Jane Maria Bowkett (British, 1837-1891)

  • Sold

Jane Maria Bowkett (British, 1837-1891) 


Oil on Canvas

  • Provenance; Christie's South Kensington, 13th November 2003, Lot 321.  Sold for £4,700.00 GBP.  See photograph section.
  • Provenance; with Christopher Wood Gallery, London.  With gallery label verso.
  • Exhibited; The Royal Academy, London, 1881, number 288.
  • Signed with the artist's monogram and dated '1881 lower right.  Signed again and inscribed on the stretcher verso.
  • Similar listed to $33,600.00 USD at auction.
  • There are 3 paintings by this artist in the British National Art Collection.
  • Painting - 76cm x 30.5cm
  • Frame - 104cm x 58cm 

Lot Notes

A very fine oil painting on canvas depicting Ophelia from William Shakespeare's play Hamlet.  The painting has a great provenance having been sold by Christie's for £4,700 in 2003 - the auction result is shown in the photograph section and the catalogue can still be viewed online at Christie's website.  The painting has also been with the Christopher Wood Gallery, London.  The painting was originally exhibited at The Royal Academy in 1881, number 288 - see photographs.  Signed with the artist's monogram and dated lower right.

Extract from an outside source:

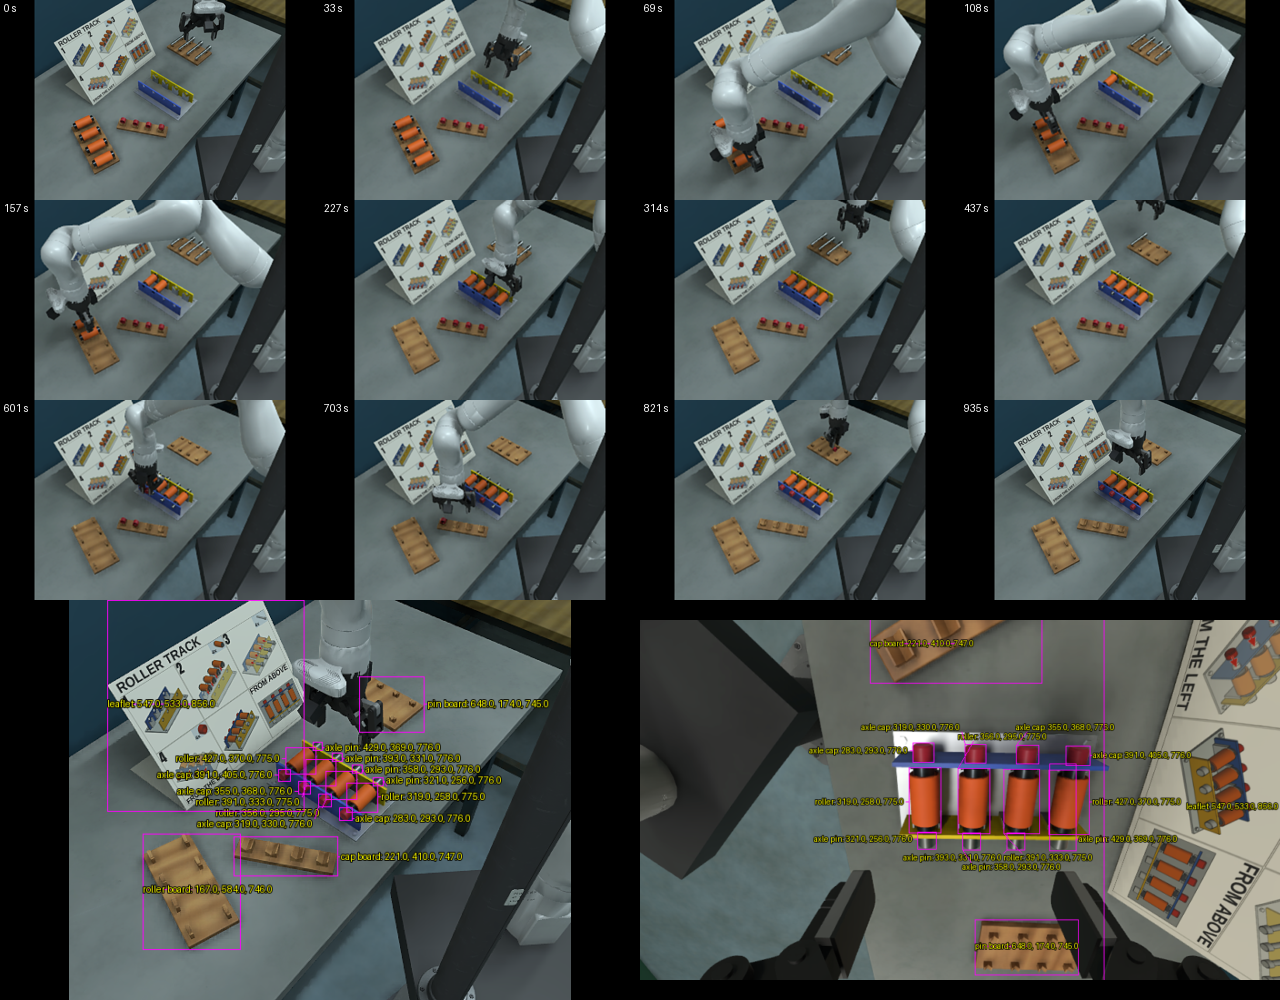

In very fine condition.  The canvas not lined, torn, patched or repaired.  Clean, most attractive, well framed and ready to hang.

Artist Information

Jane Maria Bowkett was a British traditional Victorian genre painter who worked primarily in oils. Her work has been described as 'delightful, slightly naive pictures of women and children, either interiors, or often beach scenes'. She managed, however, to establish a successful career as a professional artist in a male dominated occupation. It has been suggested that in some paintings, she created scenes that were ambiguous by refusing to depict women as models of moral virtue, and depicting mothers and children as being content regardless of a male presence. It is also suggested that the painting Young Lady in a Conservatory makes social commentary on the moral restrictions placed upon women as the subject is seen in a small conservatory with minimal room to move.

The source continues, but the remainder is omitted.